Преподаватель безо всякой необходимости кашлянул и произнес:
— На самом деле я Веретинский. Как Вертинский, только Веретинский. Спеть я вам, пожалуй, не спою, но соображениями поделюсь. Как вы поняли, сам я не художник даже приблизительно. Музы меня не навещают, и о художественной практике я имею весьма отдаленные представления. Тем не менее все мы — и художники, и искусствоведы, и критики, и писатели, и даже некоторые журналисты — все мы плывем в одной лодке. Некоторые называют нас интеллигентами, некоторые — интеллектуалами. Некоторые предпочитают не называть никак. Нас объединяет то, что нас не воспринимают всерьез. Как говорил совсем в другое время и совсем по другому поводу Василиск Гнедов, «нас считают дураками, а мы, дураки, лучше умных».
Глеб с волнением осознавал, что течение относит его в сторону. И кто мешал подготовить нормальную речь?
— Мне в определенной степени повезло, — сказал он. — Благодаря исследовательской работе по Серебряному веку я словно обитаю в двух эпохах разом: в нынешней и в той, что приключилась сто лет назад. Так вот. Надо сказать, между ними много общего. Не секрет, что преподаватели тоже пользуются социальными сетями. Осмелюсь предположить, что с основной задачей — налаживать коммуникацию и согревать сердца — социальные сети не справляются. Зато по ним можно судить о нравах и вкусах эпохи.

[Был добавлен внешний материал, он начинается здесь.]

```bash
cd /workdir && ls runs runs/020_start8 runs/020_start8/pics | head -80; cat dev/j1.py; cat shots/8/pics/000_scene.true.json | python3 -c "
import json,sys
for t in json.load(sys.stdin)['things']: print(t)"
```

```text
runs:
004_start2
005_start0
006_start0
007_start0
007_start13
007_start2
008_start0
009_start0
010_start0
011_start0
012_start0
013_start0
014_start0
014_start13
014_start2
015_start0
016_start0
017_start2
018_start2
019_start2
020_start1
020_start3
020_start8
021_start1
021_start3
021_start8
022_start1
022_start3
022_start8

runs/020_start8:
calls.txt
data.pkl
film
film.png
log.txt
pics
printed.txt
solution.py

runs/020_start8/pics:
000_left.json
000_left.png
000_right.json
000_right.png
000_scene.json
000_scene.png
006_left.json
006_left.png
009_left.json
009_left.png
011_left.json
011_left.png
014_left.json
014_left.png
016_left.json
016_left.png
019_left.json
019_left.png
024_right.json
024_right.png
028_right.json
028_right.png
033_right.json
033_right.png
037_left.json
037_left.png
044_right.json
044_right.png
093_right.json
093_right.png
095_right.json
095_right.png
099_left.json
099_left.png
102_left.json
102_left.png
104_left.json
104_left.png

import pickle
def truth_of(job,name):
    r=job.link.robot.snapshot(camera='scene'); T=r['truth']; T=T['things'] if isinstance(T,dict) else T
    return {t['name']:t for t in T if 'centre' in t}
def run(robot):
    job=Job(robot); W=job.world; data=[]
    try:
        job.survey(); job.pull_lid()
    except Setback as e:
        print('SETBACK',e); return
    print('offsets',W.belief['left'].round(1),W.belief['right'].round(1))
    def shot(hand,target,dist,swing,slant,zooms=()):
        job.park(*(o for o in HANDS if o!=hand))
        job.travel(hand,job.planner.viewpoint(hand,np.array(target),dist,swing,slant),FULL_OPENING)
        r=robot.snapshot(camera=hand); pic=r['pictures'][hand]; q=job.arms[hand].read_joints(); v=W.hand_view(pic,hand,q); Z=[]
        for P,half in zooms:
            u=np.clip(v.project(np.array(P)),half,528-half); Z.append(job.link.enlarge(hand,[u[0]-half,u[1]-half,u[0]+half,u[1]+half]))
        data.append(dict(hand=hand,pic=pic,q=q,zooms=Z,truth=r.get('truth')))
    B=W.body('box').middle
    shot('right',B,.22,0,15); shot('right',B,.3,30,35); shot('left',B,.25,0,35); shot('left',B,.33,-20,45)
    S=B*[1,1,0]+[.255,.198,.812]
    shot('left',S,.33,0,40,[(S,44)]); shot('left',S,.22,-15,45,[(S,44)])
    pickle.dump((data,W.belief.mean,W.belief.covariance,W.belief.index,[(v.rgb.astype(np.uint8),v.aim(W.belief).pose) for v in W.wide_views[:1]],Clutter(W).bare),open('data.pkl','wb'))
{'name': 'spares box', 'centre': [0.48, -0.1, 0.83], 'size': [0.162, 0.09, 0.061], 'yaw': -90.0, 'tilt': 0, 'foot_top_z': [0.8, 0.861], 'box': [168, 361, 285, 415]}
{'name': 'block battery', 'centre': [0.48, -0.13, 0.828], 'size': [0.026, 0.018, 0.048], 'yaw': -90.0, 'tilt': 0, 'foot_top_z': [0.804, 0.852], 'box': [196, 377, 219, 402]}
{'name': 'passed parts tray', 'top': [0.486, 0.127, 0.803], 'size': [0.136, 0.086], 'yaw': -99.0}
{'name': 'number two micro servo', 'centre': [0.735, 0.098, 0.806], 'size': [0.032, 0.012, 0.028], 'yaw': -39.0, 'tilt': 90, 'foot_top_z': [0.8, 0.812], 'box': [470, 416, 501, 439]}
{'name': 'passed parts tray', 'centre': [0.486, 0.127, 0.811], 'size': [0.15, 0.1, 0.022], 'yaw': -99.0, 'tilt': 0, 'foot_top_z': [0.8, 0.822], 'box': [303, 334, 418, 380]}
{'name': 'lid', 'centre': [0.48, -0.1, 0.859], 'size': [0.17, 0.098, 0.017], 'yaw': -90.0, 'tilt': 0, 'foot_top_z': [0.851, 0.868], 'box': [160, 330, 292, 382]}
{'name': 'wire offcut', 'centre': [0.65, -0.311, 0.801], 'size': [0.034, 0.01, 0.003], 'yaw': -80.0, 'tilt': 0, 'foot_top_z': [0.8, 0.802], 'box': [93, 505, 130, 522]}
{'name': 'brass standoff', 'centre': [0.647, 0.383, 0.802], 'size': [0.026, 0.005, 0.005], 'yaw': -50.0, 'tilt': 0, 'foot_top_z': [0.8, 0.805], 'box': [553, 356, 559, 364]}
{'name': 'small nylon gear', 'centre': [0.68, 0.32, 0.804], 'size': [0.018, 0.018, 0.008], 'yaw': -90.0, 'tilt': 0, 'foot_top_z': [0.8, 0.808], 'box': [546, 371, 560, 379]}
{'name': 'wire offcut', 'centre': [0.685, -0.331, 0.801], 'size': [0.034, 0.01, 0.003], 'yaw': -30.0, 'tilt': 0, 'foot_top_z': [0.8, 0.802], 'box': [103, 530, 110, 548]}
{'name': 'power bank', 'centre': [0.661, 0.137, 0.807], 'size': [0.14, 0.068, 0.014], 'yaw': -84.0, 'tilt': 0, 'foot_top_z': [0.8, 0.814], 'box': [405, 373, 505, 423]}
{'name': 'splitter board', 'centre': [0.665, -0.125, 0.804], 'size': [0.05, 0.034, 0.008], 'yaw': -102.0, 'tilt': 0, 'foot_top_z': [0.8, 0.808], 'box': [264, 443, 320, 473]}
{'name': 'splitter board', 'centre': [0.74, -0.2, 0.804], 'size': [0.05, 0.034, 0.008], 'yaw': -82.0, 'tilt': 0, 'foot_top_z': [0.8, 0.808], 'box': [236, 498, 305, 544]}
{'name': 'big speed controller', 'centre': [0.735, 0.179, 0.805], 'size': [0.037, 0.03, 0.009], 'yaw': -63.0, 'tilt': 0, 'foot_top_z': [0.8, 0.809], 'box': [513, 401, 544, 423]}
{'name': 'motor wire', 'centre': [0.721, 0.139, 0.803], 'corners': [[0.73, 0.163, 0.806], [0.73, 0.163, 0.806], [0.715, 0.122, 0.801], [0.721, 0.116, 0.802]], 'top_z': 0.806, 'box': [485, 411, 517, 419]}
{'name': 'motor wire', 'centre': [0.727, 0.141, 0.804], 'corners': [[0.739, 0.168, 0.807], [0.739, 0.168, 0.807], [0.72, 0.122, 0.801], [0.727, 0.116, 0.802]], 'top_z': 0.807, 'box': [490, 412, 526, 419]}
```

Например, я неоднократно наблюдал за тем, какой юмор интересен моим студентам. Среди них популярны шутейки про смерть, про самоубийство, про тленность бытия и конец света. Едва ли не самая частая фраза в преддверии сессии: «Когда же я сдохну?»
Кто-то из аудитории удовлетворенно хмыкнул. Веретинский яростно потер лоб, будто стирая пятно.
— Мне кажется, такие камюобразные штуки — это не та интонация, которая требуется эпохе. Впрочем, я не хочу впадать в назидательный пафос и убеждать всех перейти на рельсы позитивного мышления. Моя задача не проповедовать, а изучать. Моя задача — проводить параллели между современностью и событиями столетней давности. И тогда торжествовала, так сказать, мода на удрученность. В 1912 году Комиссия по борьбе со школьными самоубийствами, собирая анкеты о душевном настроении учащихся, отмечала жалобы на низкий уровень молодежи, на отсутствие идейных интересов и смысла жизни. Того самого смысла жизни, с которым отчего-то все носятся как с писаной торбой. Так вот. Упадочническое настроение связывалось с неудачной революцией 1905 года, но не суть. Ключевым мне видится, что именно среди интеллектуалов появились те, кто перевернул дискурс. Я имею в виду футуристов. Именно футуристы возродили жизнелюбие в противовес тяге к смерти. Хлебников говорил: «Бескорыстный певец славит Весну, а русский писатель Морану, богиню смерти». Таким образом, замыкая некое кольцо, я хочу заявить, что от современных художников я жду инъекцию бодрости и оптимизма. Не того оптимизма, что предлагает нам популярная психология, а подлинного. Оптимизма без надувательства, так сказать.